- Awarded for: Best editing of the year for a genre film
- Country: United States
- Presented by: Academy of Science Fiction, Fantasy and Horror Films
- First award: 1977
- Currently held by: Michael P. Shawver for Sinners (2024/2025)
- Website: www.saturnawards.org

= Saturn Award for Best Editing =

Award for editing

The Saturn Award for Best Editing (originally Saturn Award for Outstanding Editing) is one of the annual awards given by the Academy of Science Fiction, Fantasy and Horror Films.

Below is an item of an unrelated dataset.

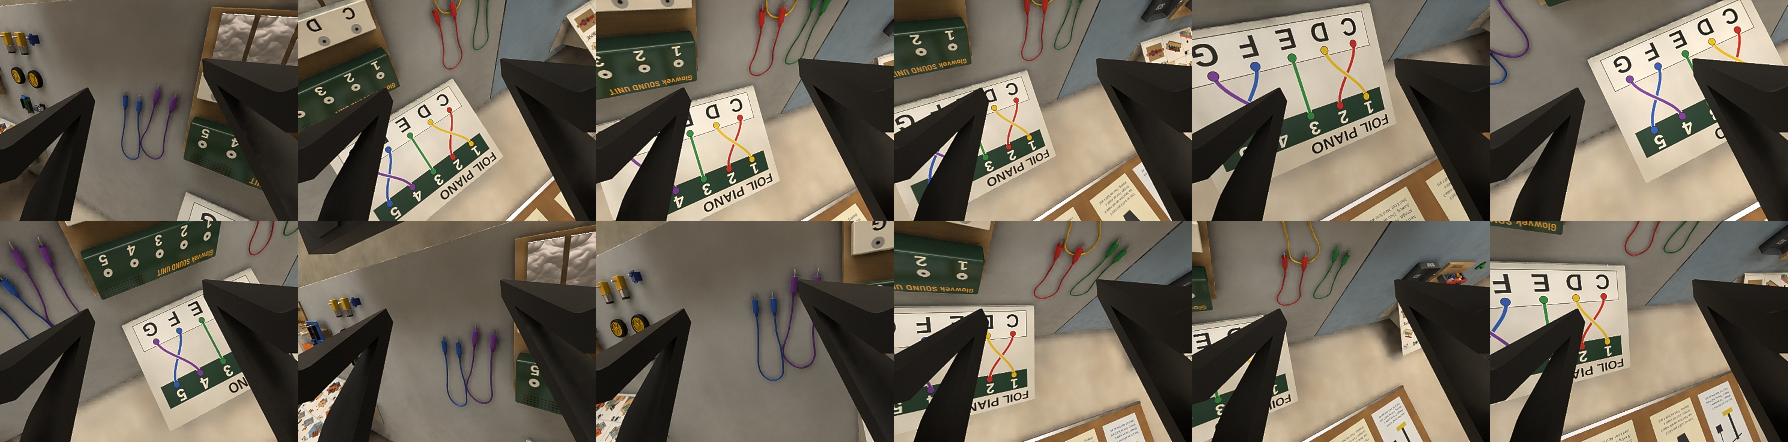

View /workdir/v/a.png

The Saturn Awards, which are the oldest film-specialized awards to honor science fiction, fantasy, and horror in film (the Hugo Award for Best Dramatic Presentation is the oldest award for science fiction and fantasy films), included the category for the first time at the 5th Saturn Awards.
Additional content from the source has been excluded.